4-1 ≪明確な費用の見積もりを出してもらう≫

依頼に進んだら発生するのが報酬です。弁護士に支払う報酬は、トラブルの内容などによって異なってくるので、依頼の際には費用の見積もりを明確に出してもらってください。

ちなみに、依頼をした時点で必要になる着手金の相場は、平均10〜40万円程度。✳︎交渉がままならず訴訟などに移行した場合は、追加の支払いが必要となるケースもあるので頭に入れておいた方が良いでしょう。金額や支払時期、支払方法についても、それぞれ法律事務所によって異なるので事前確認を。

このように、解決に至るまでの全体的な見積もりを明確にしておくことで、費用によるトラブルを防ぐことができ、依頼者も不安なく話を進めることができるのです。

✳︎費用の相場は、(旧)日本弁護士連合会報酬等基準を参考にしています。


4-2 ≪ゴール(最終着地点)を決める≫

依頼した問題に対する、自分なりのゴール(最終着地点)を決めておくということも重要なポイントに。

例えば、「夫の不倫が原因で離婚になったので、慰謝料を取りたい」と依頼した場合、どの程度の額にするのか、不倫相手にも慰謝料請求を行うのかなどについても、考えておく必要があります。そして、どこまで解決できたら満足なのか、最終着地点をしっかり見据えて弁護士に交渉にあたってもらうことが大切です。
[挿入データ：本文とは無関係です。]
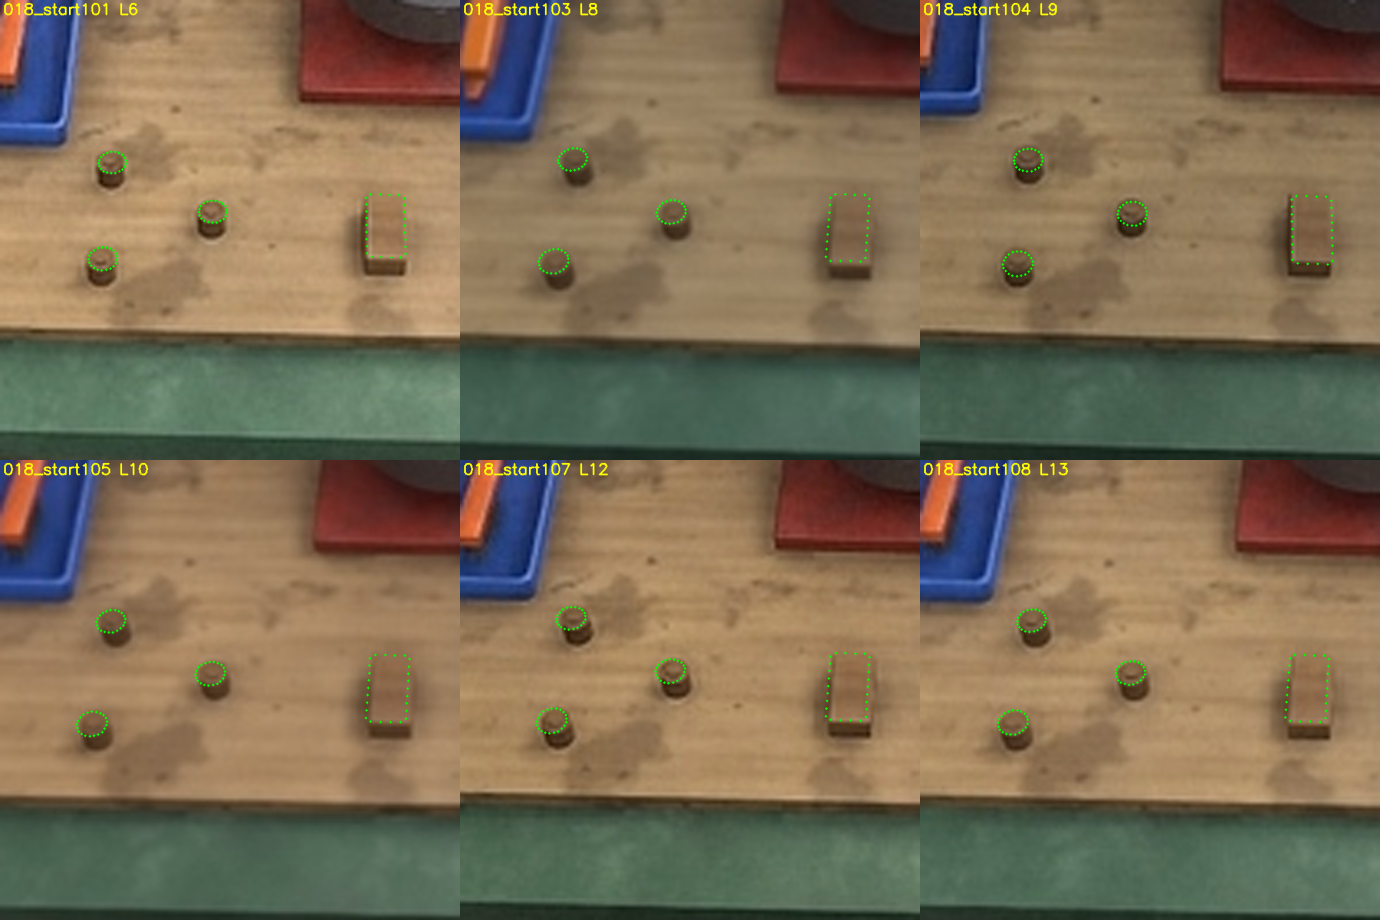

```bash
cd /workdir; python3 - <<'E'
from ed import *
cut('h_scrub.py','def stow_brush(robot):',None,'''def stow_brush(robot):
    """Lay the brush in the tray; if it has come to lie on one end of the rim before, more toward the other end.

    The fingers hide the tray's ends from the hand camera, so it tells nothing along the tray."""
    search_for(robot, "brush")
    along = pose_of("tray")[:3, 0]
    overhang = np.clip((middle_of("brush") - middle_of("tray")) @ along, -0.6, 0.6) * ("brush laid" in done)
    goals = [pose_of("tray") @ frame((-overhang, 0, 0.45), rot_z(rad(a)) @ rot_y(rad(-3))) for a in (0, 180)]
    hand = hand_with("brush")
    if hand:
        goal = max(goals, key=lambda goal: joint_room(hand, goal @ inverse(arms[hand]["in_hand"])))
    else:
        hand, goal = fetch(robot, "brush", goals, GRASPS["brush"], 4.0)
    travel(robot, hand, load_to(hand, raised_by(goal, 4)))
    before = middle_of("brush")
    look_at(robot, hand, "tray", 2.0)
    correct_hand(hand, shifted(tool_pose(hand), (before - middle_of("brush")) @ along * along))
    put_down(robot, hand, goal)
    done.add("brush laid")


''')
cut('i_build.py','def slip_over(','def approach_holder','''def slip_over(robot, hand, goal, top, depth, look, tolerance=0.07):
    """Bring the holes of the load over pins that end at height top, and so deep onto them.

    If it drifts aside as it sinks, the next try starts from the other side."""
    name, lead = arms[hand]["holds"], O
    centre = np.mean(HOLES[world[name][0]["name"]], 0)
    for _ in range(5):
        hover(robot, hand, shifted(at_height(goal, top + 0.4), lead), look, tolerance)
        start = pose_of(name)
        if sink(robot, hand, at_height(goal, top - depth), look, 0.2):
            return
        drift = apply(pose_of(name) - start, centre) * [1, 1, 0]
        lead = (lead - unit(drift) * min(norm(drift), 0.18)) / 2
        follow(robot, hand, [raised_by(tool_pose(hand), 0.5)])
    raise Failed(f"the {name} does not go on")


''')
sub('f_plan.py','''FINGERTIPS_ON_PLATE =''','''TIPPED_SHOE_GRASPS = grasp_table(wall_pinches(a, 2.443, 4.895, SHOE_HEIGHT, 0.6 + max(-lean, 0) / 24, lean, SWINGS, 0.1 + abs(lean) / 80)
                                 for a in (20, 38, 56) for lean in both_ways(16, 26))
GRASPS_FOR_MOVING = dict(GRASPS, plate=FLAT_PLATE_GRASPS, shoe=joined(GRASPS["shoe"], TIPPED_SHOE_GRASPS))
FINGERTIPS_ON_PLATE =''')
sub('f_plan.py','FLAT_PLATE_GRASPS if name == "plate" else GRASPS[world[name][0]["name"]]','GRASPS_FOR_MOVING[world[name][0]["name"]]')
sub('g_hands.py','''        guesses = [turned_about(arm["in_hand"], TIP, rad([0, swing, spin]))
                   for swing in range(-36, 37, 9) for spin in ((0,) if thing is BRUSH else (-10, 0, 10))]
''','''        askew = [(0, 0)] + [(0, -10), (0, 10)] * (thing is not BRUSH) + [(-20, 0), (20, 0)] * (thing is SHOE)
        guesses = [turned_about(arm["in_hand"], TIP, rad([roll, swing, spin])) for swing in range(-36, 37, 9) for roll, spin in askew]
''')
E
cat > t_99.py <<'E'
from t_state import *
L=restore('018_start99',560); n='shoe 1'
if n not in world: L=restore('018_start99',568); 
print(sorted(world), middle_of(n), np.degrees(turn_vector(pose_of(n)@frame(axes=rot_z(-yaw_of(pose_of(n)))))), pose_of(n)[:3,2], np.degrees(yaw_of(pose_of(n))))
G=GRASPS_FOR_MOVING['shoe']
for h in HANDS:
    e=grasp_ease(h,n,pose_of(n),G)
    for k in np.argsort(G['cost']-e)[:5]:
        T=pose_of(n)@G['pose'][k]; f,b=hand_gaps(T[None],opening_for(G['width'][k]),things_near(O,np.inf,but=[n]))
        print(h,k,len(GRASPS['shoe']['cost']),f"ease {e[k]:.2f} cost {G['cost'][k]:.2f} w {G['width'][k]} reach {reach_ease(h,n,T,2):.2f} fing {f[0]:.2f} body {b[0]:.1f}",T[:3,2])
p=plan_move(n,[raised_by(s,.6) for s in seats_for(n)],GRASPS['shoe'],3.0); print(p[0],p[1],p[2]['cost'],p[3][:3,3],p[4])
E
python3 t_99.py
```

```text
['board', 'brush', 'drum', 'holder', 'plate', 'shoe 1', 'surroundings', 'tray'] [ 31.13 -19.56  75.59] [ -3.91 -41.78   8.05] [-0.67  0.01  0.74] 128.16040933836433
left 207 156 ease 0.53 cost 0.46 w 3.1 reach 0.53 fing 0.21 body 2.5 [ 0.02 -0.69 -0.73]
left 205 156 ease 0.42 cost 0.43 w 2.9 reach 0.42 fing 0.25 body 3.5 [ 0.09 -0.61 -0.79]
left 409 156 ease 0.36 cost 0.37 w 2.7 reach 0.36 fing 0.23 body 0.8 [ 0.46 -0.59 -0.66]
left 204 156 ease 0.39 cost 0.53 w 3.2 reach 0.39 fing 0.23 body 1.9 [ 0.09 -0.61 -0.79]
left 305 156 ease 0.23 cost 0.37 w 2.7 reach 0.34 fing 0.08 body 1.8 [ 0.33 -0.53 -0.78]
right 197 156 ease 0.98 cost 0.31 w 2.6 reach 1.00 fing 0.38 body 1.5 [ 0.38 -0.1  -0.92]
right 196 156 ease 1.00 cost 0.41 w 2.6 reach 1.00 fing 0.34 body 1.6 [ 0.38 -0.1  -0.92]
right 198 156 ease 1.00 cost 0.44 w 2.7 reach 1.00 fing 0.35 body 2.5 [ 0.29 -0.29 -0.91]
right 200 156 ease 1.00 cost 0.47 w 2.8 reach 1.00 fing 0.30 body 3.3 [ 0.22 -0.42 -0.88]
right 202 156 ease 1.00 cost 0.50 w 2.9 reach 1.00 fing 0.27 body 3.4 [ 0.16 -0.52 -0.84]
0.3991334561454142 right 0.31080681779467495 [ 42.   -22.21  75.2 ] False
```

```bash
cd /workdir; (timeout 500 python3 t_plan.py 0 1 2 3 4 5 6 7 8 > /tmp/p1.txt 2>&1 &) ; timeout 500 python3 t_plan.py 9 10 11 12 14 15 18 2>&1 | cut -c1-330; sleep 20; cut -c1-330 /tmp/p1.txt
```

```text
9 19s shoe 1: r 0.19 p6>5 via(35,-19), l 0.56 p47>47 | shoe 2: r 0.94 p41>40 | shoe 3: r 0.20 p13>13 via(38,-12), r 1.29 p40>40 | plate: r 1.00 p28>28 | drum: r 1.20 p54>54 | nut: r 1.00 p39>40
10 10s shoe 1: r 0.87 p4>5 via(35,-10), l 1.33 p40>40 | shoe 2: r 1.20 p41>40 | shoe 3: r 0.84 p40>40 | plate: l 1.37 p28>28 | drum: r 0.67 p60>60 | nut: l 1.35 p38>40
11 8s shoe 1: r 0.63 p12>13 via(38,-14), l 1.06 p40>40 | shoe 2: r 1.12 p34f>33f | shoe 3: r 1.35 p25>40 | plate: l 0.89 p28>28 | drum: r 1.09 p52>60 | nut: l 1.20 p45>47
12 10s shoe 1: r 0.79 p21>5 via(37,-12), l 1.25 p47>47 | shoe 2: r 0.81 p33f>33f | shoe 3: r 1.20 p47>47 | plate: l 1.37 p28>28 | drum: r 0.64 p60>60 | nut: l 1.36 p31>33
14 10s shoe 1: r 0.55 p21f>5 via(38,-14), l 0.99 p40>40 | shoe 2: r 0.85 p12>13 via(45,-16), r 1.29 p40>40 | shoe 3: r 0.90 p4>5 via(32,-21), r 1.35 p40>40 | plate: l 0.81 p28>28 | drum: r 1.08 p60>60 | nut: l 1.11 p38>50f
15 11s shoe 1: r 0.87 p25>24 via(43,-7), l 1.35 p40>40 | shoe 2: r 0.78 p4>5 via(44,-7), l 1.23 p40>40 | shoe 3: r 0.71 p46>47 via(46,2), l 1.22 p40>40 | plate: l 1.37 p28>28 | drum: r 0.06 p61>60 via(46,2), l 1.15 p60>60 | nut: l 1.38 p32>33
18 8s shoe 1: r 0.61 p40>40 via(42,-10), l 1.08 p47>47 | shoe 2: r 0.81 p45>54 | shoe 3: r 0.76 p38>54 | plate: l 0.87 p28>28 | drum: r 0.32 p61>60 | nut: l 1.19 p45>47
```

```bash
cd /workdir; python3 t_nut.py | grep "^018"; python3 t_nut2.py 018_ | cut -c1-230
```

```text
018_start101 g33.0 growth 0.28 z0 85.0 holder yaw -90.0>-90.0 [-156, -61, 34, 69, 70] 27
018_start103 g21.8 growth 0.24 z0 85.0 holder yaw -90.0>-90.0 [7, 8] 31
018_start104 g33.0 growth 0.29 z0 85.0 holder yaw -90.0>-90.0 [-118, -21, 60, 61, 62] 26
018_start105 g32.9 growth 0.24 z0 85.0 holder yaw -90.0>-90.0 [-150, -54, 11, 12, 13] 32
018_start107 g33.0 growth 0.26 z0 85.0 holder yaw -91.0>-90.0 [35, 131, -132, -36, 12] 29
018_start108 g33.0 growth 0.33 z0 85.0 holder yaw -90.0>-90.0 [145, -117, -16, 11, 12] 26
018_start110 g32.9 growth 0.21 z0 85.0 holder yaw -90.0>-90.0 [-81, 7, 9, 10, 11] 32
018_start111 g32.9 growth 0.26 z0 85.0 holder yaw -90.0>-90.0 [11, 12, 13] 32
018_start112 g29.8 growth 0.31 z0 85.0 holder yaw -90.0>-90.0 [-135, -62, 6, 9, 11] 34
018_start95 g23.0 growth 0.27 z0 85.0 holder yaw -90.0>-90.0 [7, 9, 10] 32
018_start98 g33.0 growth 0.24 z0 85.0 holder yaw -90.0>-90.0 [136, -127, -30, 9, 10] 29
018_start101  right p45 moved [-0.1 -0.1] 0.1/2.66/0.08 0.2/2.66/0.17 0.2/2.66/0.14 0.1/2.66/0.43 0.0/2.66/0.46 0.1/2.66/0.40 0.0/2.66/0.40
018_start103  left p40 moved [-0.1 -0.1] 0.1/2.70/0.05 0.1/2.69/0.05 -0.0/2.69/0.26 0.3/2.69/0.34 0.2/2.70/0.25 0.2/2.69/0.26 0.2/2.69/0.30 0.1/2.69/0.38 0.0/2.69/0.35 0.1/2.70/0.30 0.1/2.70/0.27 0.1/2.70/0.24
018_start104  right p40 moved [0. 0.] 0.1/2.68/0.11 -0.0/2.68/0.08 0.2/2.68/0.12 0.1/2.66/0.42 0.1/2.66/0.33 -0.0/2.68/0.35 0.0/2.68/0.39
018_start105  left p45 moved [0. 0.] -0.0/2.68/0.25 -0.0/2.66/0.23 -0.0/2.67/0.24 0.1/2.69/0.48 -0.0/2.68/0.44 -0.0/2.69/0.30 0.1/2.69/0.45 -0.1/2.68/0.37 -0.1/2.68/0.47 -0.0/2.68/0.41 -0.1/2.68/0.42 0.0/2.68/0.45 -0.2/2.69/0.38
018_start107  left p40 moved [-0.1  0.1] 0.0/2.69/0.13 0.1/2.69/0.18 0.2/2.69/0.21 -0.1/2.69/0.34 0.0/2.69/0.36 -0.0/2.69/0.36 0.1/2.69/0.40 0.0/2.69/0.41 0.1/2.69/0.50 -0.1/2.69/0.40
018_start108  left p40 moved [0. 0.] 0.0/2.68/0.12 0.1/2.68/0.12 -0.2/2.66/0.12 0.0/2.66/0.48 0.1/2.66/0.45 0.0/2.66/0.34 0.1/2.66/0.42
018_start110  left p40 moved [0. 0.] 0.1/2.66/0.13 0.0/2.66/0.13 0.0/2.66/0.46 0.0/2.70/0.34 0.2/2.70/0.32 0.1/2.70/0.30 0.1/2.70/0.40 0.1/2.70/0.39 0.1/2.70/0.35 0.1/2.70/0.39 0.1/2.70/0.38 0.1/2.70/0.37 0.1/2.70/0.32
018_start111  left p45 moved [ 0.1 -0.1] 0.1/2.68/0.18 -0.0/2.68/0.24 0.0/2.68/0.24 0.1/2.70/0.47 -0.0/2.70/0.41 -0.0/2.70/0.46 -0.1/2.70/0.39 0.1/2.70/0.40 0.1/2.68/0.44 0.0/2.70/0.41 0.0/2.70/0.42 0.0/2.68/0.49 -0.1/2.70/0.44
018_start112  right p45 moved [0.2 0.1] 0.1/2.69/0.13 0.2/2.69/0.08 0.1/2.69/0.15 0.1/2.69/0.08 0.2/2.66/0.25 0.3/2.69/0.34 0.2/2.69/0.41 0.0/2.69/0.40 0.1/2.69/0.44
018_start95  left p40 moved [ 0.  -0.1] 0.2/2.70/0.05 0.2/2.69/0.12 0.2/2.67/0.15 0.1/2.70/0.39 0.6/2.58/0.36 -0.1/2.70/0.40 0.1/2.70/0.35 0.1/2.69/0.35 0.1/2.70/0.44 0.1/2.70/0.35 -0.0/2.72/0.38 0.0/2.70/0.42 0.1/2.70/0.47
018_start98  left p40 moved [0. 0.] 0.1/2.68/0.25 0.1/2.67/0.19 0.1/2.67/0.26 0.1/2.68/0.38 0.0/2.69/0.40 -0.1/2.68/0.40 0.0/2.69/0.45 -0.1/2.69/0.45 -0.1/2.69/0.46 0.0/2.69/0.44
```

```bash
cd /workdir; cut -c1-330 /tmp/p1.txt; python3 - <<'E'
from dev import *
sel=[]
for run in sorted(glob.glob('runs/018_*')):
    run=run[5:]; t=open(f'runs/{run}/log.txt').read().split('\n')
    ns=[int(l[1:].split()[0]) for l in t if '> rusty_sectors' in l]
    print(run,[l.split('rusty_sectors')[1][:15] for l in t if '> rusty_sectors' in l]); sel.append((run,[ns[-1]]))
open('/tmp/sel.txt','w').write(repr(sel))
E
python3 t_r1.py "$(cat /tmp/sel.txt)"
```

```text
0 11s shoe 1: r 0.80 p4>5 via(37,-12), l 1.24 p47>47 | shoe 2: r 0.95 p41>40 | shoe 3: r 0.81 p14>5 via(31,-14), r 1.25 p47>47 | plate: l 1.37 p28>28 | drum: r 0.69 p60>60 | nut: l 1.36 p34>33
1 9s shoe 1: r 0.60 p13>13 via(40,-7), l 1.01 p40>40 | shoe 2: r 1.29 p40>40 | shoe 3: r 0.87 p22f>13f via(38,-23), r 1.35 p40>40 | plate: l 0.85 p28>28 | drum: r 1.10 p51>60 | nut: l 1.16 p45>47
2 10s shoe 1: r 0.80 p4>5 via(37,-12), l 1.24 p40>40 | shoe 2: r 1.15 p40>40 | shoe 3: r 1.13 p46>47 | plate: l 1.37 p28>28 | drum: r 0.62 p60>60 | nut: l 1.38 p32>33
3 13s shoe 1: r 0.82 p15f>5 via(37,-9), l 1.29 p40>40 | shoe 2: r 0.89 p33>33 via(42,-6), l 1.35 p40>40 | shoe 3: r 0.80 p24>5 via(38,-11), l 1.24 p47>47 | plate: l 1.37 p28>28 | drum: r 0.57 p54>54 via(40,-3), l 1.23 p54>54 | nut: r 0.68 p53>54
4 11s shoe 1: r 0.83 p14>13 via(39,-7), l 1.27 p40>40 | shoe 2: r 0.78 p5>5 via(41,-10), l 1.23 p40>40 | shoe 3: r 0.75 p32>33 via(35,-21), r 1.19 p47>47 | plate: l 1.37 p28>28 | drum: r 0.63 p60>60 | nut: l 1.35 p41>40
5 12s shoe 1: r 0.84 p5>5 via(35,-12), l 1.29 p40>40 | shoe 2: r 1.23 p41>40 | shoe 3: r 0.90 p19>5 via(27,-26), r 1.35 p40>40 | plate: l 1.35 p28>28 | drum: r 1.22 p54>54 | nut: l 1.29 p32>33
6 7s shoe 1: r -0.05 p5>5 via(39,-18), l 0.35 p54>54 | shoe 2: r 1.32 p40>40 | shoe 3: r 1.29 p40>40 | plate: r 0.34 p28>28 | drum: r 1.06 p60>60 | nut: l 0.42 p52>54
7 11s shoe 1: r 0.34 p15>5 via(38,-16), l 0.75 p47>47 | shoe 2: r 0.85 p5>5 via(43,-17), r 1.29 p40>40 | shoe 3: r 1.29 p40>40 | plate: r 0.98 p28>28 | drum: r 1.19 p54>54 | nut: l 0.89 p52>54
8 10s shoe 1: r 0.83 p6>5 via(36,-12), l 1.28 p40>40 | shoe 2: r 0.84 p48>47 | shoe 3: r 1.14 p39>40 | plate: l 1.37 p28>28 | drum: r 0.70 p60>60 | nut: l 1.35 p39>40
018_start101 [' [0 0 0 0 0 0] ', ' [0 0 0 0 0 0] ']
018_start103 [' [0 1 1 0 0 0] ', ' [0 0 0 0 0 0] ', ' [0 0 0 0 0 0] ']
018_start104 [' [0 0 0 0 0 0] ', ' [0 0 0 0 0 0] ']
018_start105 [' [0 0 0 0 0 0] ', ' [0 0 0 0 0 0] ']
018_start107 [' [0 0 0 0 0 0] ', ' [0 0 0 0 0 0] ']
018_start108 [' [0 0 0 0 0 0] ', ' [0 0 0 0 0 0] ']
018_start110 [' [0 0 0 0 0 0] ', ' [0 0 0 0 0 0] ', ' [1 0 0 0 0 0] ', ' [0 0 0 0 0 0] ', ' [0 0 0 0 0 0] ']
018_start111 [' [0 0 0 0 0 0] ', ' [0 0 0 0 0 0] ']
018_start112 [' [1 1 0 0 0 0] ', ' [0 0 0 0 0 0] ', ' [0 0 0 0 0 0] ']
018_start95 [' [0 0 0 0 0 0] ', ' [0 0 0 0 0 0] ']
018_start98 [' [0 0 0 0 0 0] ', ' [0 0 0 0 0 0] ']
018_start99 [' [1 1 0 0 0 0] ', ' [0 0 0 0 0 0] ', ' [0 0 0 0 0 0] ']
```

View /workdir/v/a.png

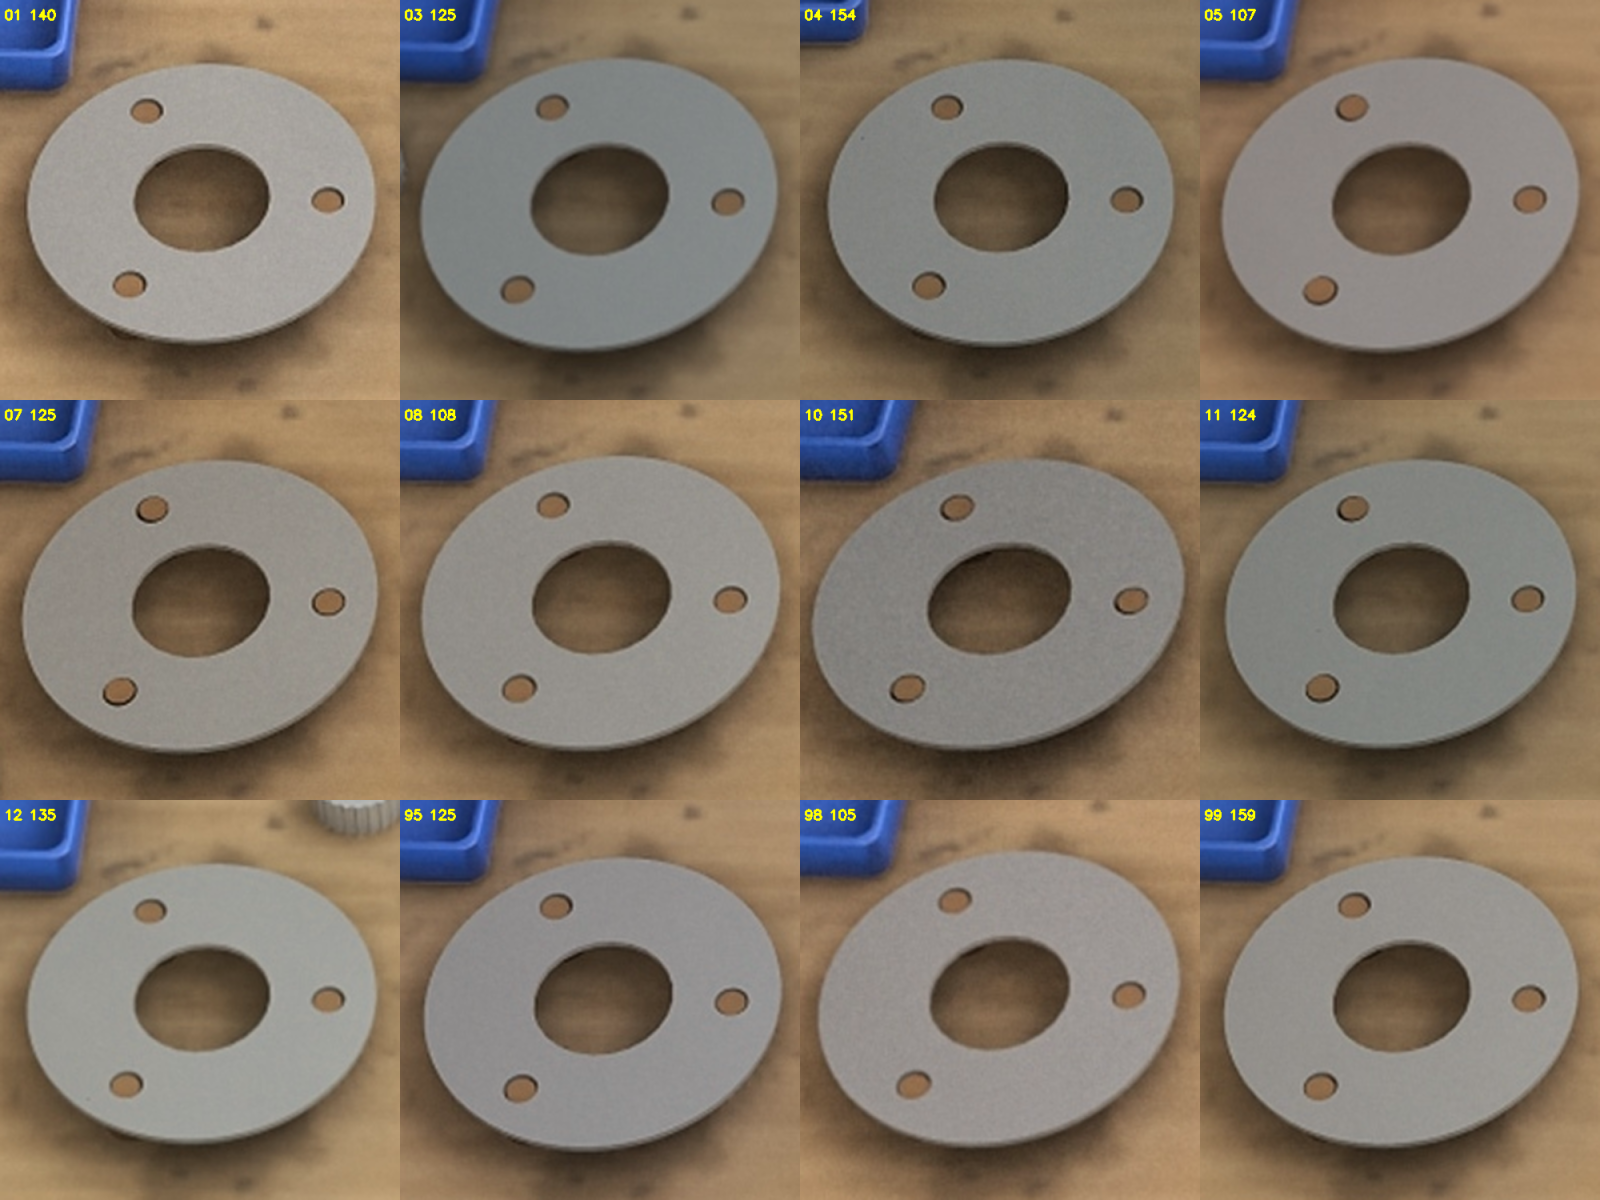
ゴールをきちんと定めていないと、相手方との交渉が予想以上に長引いてしまうことも…。また、依頼者と弁護士の見据えるゴールに違いがあると、お互いに信頼関係を持ちながら依頼を進めていくことが困難になってしまうこともあるのです。


【5】まとめ

自分の手に負えないトラブルは生じないに越したことはありませんが、人生はいつ何が起こるか分からないもの。「誰かの力を借りたい」と思ったときに、弁護士への相談・依頼の知識や流れを知っておくと、大きな助けになることでしょう。